This Week In “You’ve Got To Be Kidding Me”


I think this qualifies.

Luke O’Neil reports in Slate on a common practice in the restaurant industry (emphasis mine):

Last month, a New York City waitress who’d just been fired after she refused to cover the $96 tab of a party who walked out without paying posted an angry message on Reddit. Her story earned sympathy from other Redditors and soon went viral, with a hand from Gawker. Many commenters on Gawker and Reddit were outraged by the unfairness of the restaurant’s policy—it doesn’t seem right that a server should be held responsible for a customer’s dishonesty. The truth is this practice is far more common than most people outside of the restaurant industry might realize. Many servers are forced to perform two jobs at once: delivering food and working as a severely undertrained and underpaid security force.

The dine-and-dash is often looked on as a harmless prank, without any serious consequences. Restaurants anticipate the occasional walkout as part of their business plan, right? They should, but instead they often pass the buck to employees—and when you learn that servers can be required to pay for the losses out of their own pockets, it doesn’t seem all that funny. The problem is that there aren’t strong protections against the practice in federal labor laws, and state laws prohibiting wage deductions for loss and theft are too often ignored by employers and unknown by workers. It’s time we prohibit this practice and empower employees to stand up against it when restaurant owners try to dock their pay.

I’ve never worked as a waiter.
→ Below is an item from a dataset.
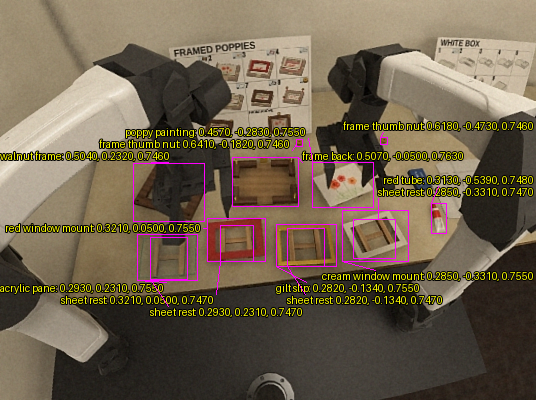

All of my food industry experience is strictly withing the ‘fast’ category, which of course has it’s own set of unethical wage practices — those I’m all too familiar with. So perhaps I have an excuse for not knowing about this particular practice, but I’m still chiding myself for not knowing before now. It seems anecdotally prevalent, but I’m curious if any of my readers here were aware of this or have experienced it themselves?